Кёсиро понимал, что его от кого-то прячут и в отсутствие своих маленьких хозяев покорно сидел в коробке. Он даже старался не лаять слишком громко во время игры. В общем, конспиратор из него получился отличный.

Идиллия продолжалась ровно три дня, а на четвёртый произошла беда.

========== Глава 3 ==========

В тот день, четвёртый нелегально прожитый белым щенком Кёсиро в доме Ороку, братья, как у них повелось, уединились в саду со своим питомцем. Но возня со щенком не доставила Кацуо и Саки прежней беззаботной радости. Каждый из них прекрасно понимал, что собачий вопрос пора уже обсудить с родителями, но начинать разговор с ними ни тому, ни другому не хотелось. Так хорошо сейчас сидеть на траве и ни о чём не думать! Наконец, Саки всё же решился:

— Вот что, Кацуо-тян. Больше тянуть нельзя.

— А? С чем тянуть? — сделал невинные глаза младший.

— Нужно сегодня рассказать родителям о Кёсиро. Или мы всю жизнь будем прятать его здесь? — Саки хитро прищурился. — Пока он не вырастет в огромного пса?
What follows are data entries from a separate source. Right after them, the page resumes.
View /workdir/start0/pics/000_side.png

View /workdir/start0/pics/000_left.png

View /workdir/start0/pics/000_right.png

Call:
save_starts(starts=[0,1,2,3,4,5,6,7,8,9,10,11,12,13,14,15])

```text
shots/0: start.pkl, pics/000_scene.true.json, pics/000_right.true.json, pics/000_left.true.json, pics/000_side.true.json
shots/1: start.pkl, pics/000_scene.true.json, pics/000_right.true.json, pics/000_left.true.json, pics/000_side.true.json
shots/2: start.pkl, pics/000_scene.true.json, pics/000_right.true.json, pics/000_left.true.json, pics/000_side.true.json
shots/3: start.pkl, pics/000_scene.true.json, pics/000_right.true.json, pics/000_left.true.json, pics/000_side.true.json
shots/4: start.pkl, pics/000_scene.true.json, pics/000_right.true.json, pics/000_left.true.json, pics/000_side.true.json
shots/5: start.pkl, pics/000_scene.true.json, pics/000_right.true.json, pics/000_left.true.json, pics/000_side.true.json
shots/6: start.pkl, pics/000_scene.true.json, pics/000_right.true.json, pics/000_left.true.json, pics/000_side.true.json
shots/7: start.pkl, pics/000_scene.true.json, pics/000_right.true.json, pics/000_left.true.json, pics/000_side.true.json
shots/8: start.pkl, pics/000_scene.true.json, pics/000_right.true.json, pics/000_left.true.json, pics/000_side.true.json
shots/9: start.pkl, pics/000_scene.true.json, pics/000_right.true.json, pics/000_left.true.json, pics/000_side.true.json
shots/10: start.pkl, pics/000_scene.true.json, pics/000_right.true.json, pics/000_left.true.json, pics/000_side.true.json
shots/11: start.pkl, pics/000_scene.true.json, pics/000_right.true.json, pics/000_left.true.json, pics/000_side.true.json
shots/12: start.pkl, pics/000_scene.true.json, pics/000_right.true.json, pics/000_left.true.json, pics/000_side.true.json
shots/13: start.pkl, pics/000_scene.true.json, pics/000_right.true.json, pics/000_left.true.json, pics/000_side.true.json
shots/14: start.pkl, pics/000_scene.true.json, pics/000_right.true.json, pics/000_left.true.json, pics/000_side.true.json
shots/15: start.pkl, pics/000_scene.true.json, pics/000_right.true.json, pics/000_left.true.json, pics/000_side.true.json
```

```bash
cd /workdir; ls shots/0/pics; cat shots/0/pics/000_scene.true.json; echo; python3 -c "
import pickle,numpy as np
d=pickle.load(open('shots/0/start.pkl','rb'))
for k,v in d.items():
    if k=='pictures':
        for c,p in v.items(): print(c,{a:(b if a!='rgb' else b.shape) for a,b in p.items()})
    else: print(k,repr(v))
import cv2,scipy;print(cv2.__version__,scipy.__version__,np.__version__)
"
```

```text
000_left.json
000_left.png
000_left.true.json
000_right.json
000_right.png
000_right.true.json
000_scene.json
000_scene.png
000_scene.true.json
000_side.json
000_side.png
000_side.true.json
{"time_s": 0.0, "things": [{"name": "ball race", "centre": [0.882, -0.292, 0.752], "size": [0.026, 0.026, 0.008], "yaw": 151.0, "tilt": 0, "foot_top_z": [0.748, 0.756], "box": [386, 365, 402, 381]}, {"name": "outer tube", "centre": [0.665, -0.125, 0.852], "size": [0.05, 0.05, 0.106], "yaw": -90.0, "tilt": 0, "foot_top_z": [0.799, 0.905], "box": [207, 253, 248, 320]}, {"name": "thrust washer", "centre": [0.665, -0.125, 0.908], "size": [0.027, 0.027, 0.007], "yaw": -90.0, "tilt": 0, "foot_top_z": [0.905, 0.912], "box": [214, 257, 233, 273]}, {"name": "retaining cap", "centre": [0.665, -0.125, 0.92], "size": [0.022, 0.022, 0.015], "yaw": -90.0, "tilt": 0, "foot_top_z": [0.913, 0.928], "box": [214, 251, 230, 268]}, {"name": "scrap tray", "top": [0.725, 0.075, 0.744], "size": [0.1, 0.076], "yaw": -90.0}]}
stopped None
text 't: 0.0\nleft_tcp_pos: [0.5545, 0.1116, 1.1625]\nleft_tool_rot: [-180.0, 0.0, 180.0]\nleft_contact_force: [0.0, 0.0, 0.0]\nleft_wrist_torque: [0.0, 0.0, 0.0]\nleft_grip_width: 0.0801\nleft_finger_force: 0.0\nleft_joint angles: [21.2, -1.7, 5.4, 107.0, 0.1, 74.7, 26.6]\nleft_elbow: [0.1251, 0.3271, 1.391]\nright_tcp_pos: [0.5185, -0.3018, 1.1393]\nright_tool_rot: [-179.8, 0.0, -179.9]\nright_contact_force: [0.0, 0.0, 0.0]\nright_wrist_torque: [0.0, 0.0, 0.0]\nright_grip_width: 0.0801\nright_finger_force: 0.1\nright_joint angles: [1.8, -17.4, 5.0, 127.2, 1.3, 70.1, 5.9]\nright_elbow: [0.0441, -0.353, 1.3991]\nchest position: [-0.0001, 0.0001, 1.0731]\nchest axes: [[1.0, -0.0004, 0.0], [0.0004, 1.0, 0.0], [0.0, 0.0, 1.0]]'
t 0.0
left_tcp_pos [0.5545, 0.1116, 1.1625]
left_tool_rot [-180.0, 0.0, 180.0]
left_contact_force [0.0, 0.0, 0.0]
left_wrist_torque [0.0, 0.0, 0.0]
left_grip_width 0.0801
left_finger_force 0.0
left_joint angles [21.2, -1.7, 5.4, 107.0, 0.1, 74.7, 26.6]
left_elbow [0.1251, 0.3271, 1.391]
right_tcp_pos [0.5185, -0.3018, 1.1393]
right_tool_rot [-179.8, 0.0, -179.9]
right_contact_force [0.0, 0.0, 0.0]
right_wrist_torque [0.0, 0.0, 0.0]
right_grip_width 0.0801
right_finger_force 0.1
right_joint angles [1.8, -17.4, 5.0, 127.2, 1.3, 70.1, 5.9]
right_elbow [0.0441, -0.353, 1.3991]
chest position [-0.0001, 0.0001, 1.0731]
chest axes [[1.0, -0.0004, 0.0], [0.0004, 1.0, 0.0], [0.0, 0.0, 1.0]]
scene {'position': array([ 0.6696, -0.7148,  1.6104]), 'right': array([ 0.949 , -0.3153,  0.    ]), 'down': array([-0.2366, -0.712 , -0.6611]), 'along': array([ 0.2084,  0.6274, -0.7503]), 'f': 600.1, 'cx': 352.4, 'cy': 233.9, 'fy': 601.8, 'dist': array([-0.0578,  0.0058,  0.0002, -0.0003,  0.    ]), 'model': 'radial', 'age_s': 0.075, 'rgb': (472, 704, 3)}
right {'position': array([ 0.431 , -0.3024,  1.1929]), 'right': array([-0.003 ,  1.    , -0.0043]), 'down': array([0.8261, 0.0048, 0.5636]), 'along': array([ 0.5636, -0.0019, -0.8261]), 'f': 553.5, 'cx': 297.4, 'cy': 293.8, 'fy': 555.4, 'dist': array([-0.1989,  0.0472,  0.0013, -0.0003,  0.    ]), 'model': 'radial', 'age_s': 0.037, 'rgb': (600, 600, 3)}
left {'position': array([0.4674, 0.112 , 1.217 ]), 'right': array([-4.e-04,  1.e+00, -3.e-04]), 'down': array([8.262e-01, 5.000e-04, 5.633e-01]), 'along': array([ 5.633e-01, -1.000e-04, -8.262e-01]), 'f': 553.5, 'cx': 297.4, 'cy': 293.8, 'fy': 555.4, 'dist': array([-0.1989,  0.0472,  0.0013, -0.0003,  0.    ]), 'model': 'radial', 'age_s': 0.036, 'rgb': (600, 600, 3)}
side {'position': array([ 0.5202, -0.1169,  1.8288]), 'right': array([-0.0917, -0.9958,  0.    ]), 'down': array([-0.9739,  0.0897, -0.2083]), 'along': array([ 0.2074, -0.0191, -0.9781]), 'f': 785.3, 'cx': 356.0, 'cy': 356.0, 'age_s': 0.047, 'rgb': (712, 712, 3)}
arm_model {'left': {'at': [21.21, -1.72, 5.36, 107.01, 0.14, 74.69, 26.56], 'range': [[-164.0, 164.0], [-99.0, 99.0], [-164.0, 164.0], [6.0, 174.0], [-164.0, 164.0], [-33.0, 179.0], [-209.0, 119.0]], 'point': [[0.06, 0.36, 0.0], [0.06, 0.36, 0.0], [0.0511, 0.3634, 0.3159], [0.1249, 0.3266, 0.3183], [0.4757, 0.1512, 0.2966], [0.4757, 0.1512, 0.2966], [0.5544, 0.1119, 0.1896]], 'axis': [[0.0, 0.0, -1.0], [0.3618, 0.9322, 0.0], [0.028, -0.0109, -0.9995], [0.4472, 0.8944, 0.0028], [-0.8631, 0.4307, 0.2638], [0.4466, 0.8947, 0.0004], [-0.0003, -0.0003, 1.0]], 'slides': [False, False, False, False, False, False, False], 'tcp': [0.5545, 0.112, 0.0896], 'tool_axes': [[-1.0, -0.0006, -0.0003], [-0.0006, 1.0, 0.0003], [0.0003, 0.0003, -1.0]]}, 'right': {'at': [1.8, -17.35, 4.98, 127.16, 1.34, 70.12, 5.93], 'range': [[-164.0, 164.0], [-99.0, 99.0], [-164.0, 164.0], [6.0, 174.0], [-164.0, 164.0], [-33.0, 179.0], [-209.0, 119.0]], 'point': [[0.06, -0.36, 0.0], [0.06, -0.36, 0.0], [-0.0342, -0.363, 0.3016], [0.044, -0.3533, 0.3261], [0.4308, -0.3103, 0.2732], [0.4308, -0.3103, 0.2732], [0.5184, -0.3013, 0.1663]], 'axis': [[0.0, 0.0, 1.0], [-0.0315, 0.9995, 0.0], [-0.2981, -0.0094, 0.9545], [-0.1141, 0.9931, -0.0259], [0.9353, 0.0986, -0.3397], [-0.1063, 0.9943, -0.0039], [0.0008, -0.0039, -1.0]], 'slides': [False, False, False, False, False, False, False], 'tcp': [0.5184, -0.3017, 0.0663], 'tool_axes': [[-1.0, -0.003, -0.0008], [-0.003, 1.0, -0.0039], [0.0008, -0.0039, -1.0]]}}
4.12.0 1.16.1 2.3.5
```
Кацуо угодливо хихикнул. Его прежняя уверенность — «может, удастся уговорить» — исчезла. Мать, если уж загодя предупредила — «Нет!», слову своему не изменит. А вот … отец? На него была крохотная надежда. Он-то ведь ничего не запрещал. Правда, он вообще мало обращал внимания на сыновей. Если мать ещё хоть как-то выделяла Кацуо, то отец относился одинаково безразлично к обоим. Саки и Кацуо не помнили, чтобы отец просто так взял и поболтал с ними — он всегда обращался к сыновьям только по необходимости, когда чего-нибудь требовал или собирался наказать. А уж о том, чтобы отправиться вместе, скажем, на рыбалку или на прогулку в лес — и вовсе речи быть не могло. При всём своём богатом воображении братья не могли представить себе подобную картину. Так вели себя другие отцы, но не глава семейства Ороку.

У него были свои таинственные дела, о которых детям и расспрашивать запрещалось. Для Саки и Кацуо отец являлся практически чужим человеком и они испытывали к нему лишь одно чувство. Только страх и сумел он им внушить своей вечной суровостью, малоподвижным, словно каменным, лицом с плотно сжатыми губами и нахмуренными бровями, да тяжёлой рукой. Страх — вот и всё.

Словом, отец был таинственным и опасным человеком, но мог, проявив внезапную благосклонность, повлиять на мать. Та, конечно, покричит-покричит, но перечить не осмелится. А уж ругань братья перетерпят, не впервые. О худшем варианте развития событий им не хотелось думать. Итак, говорить необходимо именно с отцом. Но… страшно-то как!